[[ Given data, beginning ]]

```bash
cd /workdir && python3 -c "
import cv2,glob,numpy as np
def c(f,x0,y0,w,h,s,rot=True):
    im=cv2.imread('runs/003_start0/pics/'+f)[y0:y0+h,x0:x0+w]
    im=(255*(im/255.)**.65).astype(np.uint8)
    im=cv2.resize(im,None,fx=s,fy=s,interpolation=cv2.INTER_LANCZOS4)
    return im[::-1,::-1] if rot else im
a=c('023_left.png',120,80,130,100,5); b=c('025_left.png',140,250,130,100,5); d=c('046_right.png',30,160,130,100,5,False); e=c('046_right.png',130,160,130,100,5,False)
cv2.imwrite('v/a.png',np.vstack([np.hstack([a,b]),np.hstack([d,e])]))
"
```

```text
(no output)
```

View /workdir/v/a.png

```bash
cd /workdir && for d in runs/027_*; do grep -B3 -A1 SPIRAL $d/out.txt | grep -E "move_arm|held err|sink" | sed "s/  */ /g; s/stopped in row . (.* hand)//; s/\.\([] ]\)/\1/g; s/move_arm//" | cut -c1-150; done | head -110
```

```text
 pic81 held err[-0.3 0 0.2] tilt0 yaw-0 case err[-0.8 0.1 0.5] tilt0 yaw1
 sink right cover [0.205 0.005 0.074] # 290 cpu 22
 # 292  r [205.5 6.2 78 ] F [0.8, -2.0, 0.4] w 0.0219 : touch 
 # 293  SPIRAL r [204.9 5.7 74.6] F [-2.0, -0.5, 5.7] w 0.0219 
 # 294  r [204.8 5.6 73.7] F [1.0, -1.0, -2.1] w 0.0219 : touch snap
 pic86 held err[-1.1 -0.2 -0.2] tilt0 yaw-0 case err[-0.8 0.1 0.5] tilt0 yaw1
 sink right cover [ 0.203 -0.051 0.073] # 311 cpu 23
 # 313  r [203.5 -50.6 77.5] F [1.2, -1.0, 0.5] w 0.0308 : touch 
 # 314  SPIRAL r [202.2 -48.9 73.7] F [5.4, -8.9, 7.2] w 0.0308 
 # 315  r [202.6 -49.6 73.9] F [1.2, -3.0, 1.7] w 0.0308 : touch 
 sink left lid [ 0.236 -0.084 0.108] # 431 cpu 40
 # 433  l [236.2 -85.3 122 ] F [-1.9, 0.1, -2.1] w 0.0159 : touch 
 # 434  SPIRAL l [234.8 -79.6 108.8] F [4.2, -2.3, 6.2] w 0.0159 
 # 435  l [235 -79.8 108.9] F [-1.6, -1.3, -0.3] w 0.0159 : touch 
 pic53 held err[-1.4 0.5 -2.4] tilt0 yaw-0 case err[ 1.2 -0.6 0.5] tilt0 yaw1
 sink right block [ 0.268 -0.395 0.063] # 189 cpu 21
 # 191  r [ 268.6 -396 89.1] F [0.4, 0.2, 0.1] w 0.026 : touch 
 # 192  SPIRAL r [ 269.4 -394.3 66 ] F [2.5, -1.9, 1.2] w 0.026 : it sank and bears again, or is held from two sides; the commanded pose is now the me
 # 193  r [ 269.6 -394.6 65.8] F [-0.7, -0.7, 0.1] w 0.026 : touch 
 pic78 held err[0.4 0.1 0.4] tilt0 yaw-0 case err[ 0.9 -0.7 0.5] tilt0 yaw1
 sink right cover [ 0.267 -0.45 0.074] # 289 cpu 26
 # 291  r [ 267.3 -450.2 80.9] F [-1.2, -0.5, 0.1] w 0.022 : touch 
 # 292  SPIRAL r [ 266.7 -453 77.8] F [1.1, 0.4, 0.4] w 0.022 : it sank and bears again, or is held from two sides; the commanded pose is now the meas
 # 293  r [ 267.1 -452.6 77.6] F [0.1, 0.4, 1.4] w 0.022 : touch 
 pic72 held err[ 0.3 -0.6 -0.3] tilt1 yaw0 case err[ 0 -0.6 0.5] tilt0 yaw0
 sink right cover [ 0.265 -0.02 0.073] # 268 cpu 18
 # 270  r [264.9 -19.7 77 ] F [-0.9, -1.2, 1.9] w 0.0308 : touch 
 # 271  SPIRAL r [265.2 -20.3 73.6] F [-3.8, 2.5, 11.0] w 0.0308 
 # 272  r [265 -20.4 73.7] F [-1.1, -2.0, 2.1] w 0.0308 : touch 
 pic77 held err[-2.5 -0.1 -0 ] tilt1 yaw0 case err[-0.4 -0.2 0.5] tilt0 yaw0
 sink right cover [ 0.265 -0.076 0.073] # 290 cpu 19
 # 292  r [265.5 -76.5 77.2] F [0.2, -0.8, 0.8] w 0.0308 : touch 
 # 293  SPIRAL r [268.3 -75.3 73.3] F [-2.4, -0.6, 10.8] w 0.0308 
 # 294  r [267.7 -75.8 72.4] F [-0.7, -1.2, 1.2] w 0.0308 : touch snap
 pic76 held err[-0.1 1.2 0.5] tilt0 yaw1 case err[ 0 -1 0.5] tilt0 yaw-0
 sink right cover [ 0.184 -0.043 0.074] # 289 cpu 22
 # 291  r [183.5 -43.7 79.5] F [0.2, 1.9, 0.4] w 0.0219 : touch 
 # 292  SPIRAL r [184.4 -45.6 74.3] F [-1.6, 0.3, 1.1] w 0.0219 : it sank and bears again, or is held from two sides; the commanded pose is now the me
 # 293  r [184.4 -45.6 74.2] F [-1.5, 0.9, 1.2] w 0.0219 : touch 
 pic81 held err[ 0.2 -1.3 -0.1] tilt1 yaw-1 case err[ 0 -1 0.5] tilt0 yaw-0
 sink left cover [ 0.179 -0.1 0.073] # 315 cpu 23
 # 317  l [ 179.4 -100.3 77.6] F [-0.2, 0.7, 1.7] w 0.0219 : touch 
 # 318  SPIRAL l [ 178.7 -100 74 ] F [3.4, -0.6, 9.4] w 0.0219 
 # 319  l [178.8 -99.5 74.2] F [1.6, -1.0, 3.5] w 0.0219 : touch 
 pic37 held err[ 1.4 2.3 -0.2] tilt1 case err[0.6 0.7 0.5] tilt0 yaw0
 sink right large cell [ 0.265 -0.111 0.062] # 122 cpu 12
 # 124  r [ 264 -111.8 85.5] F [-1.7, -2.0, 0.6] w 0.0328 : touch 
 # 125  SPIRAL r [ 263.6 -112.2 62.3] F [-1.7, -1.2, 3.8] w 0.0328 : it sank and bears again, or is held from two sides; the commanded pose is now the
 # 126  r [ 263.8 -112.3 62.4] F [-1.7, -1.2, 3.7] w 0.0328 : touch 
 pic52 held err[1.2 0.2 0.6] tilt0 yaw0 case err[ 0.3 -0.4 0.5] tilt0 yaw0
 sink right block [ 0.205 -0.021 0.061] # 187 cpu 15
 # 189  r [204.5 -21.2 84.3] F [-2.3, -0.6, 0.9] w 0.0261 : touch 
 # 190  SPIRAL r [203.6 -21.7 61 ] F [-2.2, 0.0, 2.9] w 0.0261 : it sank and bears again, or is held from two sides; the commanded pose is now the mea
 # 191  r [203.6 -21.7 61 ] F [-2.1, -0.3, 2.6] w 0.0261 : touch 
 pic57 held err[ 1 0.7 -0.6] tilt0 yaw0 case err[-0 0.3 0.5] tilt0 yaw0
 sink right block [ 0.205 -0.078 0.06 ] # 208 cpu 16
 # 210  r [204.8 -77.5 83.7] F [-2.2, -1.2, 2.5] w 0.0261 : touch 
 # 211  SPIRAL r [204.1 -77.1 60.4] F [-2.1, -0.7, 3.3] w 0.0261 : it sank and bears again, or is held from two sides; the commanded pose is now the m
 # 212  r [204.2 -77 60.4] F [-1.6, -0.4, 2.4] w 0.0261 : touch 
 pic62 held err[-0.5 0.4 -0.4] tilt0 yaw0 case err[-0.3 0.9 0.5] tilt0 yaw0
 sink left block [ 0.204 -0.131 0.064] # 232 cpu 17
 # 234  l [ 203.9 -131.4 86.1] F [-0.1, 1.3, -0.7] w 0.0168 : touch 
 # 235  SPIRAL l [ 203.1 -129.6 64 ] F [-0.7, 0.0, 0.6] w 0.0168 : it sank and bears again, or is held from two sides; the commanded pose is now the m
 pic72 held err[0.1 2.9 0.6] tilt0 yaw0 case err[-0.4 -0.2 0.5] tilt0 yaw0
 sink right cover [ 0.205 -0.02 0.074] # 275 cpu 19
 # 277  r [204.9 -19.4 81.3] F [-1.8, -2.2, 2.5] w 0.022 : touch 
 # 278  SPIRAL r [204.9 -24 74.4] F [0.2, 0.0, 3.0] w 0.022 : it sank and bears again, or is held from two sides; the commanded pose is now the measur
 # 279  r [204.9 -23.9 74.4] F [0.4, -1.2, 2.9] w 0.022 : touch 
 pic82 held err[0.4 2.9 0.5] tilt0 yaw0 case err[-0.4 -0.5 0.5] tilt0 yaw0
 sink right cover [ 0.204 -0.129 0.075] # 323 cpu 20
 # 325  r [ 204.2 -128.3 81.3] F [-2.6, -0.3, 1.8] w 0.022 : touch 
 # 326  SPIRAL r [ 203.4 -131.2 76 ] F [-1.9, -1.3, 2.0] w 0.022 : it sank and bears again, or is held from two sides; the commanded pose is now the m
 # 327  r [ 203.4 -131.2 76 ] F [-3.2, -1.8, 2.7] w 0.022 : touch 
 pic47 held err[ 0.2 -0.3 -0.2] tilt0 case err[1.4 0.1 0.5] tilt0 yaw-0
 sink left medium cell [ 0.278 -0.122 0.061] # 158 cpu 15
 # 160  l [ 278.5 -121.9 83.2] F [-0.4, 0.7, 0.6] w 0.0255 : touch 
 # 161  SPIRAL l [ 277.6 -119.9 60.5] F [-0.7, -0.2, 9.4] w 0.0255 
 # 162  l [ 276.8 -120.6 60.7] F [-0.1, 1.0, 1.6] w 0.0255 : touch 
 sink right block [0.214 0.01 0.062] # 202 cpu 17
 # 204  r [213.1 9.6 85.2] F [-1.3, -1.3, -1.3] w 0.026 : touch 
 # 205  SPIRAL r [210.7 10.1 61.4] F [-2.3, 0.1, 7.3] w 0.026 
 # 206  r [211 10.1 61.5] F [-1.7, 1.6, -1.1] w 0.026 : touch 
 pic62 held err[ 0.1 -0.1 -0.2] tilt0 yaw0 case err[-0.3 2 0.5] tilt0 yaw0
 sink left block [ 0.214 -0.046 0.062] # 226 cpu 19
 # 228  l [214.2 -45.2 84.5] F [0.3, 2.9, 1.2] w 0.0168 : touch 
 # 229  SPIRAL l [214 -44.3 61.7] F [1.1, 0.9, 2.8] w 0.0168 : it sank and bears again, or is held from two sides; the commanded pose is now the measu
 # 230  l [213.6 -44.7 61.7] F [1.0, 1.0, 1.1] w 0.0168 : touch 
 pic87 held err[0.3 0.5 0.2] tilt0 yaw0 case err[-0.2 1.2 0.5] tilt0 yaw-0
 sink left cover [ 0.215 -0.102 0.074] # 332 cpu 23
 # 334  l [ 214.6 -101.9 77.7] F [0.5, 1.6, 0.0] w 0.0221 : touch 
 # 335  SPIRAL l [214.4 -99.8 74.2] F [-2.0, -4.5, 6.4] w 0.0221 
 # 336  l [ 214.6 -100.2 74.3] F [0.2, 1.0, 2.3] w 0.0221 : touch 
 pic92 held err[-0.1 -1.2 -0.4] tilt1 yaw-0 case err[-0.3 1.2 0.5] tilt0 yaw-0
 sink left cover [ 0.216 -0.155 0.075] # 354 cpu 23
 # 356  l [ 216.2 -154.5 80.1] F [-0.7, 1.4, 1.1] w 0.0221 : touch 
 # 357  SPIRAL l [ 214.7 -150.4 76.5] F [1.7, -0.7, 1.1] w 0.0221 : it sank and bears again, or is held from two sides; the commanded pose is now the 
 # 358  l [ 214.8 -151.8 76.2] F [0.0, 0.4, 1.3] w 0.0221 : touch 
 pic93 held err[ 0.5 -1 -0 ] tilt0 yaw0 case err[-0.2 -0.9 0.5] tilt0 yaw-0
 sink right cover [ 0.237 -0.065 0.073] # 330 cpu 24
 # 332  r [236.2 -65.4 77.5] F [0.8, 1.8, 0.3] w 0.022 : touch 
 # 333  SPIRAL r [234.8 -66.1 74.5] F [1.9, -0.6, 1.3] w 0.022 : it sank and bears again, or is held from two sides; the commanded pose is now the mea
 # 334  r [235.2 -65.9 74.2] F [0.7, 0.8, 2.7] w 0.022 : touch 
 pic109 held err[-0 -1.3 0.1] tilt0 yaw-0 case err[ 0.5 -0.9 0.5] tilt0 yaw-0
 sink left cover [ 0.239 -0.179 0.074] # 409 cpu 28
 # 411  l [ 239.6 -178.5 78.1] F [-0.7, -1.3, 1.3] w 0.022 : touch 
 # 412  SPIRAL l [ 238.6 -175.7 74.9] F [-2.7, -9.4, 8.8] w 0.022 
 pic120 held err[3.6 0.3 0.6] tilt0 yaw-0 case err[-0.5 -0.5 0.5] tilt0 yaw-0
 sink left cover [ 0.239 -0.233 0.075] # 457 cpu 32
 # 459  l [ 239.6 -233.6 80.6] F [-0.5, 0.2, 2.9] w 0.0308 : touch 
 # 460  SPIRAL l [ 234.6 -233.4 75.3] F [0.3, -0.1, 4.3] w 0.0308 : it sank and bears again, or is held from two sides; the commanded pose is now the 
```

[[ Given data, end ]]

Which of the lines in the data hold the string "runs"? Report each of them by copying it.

    im=cv2.imread('runs/003_start0/pics/'+f)[y0:y0+h,x0:x0+w]
cd /workdir && for d in runs/027_*; do grep -B3 -A1 SPIRAL $d/out.txt | grep -E "move_arm|held err|sink" | sed "s/  */ /g; s/stopped in row . (.* hand)//; s/\.\([] ]\)/\1/g; s/move_arm//" | cut -c1-150; done | head -110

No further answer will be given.